Every sequel faces a challenge of living up to whatever came before it. The Sims 4 struggles with this more than most video games because the series has such a distinctive and successful history.
The shadow that The Sims 4 lives under came up in an unexpectedly candid way yesterday when I was speaking to Rachel Franklin, an executive producer on the game. We were talking about the new stuff that the game’s getting over the next few months. Most of these additions—swimming pools, ghost Sims, new careers—seem to address specific complaints that fans have had about where they find the new game lacking. Hearing Franklin describe the new ways that, say, ghosts will function in The Sims 4, I kept thinking back to the main criticisms I’ve seen bubble up online before the game had even been released. Given the intensity with which many fans have aired their grievances, it’s tempting to see anything that EA now does with The Sims 4 as a defensive, or reactive, gesture.
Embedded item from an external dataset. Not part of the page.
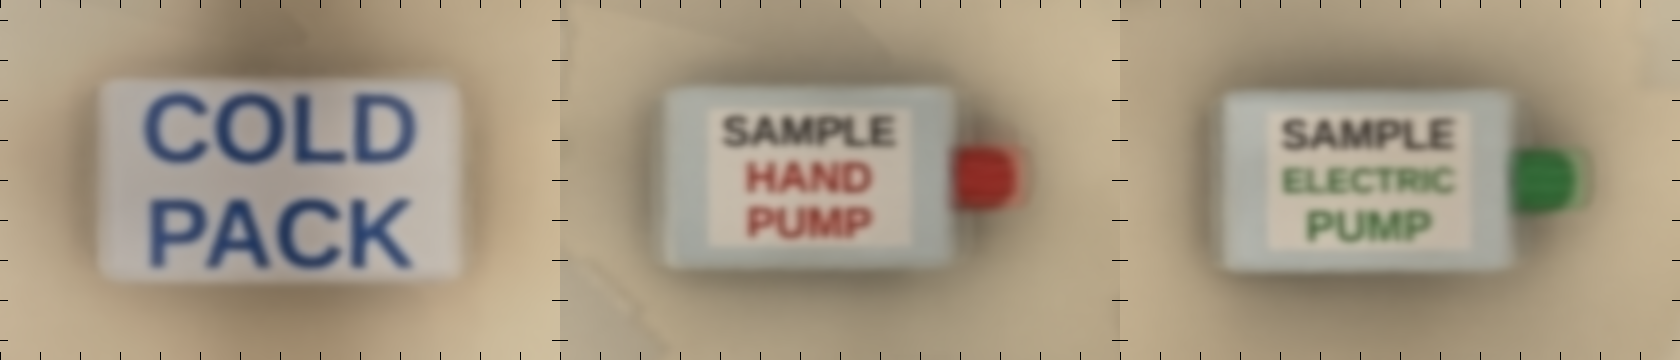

Towards the end of our conversation, I asked Franklin if the developer’s plans for future Sims 4 updates and expansions had shifted at all in response to the game’s…complicated reception. Her response was: yes and no.
“We always had a plan to have some paid and some free content,” Franklin said. “For these next three months, these will all be free content updates. So that’s always been our approach.”
“That said, we absolutely listen to our players,” she continued. “And we want feedback from our players, and respect what they’re saying. We try to incorporate that as quickly [as possible] and to the best of our abilities.”